Purpose: This study aimed to analyze the effects of core materials, remaining tooth structures, and interfacial bonding on stress distribution in endodontically treated teeth using finite element analysis (FEA).
Materials and methods: Three-dimensional FEA was conducted using a reverse engineering technique based on maxillary premolars scanned by micro-computed tomography. Six models were generated with or without ferrules and with one of the following three abutment systems: metal core, resin core, or resin core with fiber posts. In each model, bonding and debonding were assumed in the dentin and surrounding structures: bonded and debonded models. The maximum principal stress values were recorded, and stress distribution of the entire restored teeth and dentin was generated.
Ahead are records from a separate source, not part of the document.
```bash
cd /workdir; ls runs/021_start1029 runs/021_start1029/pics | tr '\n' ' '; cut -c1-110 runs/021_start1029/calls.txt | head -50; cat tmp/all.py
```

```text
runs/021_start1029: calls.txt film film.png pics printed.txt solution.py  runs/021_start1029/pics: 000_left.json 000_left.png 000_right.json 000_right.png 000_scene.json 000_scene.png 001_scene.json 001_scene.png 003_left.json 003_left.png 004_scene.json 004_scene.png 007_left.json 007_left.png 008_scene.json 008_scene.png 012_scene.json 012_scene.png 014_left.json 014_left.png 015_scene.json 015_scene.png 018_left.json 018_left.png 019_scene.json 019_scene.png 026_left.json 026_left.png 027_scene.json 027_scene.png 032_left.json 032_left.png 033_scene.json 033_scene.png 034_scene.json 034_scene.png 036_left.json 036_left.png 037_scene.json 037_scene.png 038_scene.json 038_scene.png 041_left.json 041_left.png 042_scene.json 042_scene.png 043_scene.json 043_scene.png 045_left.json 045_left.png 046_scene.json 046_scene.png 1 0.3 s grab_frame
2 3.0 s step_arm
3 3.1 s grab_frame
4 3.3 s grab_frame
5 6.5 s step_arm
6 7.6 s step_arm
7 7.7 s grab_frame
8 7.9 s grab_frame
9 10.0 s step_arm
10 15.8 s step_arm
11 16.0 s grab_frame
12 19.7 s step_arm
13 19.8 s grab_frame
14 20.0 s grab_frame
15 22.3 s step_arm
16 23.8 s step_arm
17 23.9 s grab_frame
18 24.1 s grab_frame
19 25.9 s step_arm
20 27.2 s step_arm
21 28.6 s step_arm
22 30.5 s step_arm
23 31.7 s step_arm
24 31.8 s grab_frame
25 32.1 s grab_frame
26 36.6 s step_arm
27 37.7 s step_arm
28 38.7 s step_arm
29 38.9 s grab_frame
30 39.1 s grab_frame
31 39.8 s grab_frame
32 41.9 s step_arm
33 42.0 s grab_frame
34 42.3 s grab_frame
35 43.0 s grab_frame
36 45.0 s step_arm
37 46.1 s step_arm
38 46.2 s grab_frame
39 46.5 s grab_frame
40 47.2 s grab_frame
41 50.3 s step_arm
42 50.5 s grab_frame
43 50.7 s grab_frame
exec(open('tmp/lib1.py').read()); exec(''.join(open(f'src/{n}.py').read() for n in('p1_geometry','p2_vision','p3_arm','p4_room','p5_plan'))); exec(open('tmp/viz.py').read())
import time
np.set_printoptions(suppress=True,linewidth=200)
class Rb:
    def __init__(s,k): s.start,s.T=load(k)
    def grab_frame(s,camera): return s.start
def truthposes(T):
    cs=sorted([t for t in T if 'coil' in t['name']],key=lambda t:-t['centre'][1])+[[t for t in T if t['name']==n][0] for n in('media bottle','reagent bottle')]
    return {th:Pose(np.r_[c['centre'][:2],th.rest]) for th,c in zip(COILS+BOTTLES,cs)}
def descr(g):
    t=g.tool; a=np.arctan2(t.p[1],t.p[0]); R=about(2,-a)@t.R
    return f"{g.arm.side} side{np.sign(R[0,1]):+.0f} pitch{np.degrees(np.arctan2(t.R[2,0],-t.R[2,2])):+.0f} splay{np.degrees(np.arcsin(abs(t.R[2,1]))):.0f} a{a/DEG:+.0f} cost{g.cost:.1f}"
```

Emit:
Furthermore, the distribution of the displacement vector of the debonded models was generated.
Results: In comparing the bonded and debonded models, the debonded models showed larger values for tensile stresses than those in bonded models for all abutment models. The models without ferrules rotated around the center of the abutment, whereas those with ferrules did not show remarkable displacement in the analysis.
Conclusion: FEA assuming fracture of adhesive interface proved to be an effective method to clarify the significance of ferrules. It prevents stress concentration in dentin by reducing the rotation of the abutment, even when the adhesive fails.
Keywords: composite resins; dental bonding; dental materials; endodontically-treated tooth; finite element analysis.
© 2023 by the American College of Prosthodontists.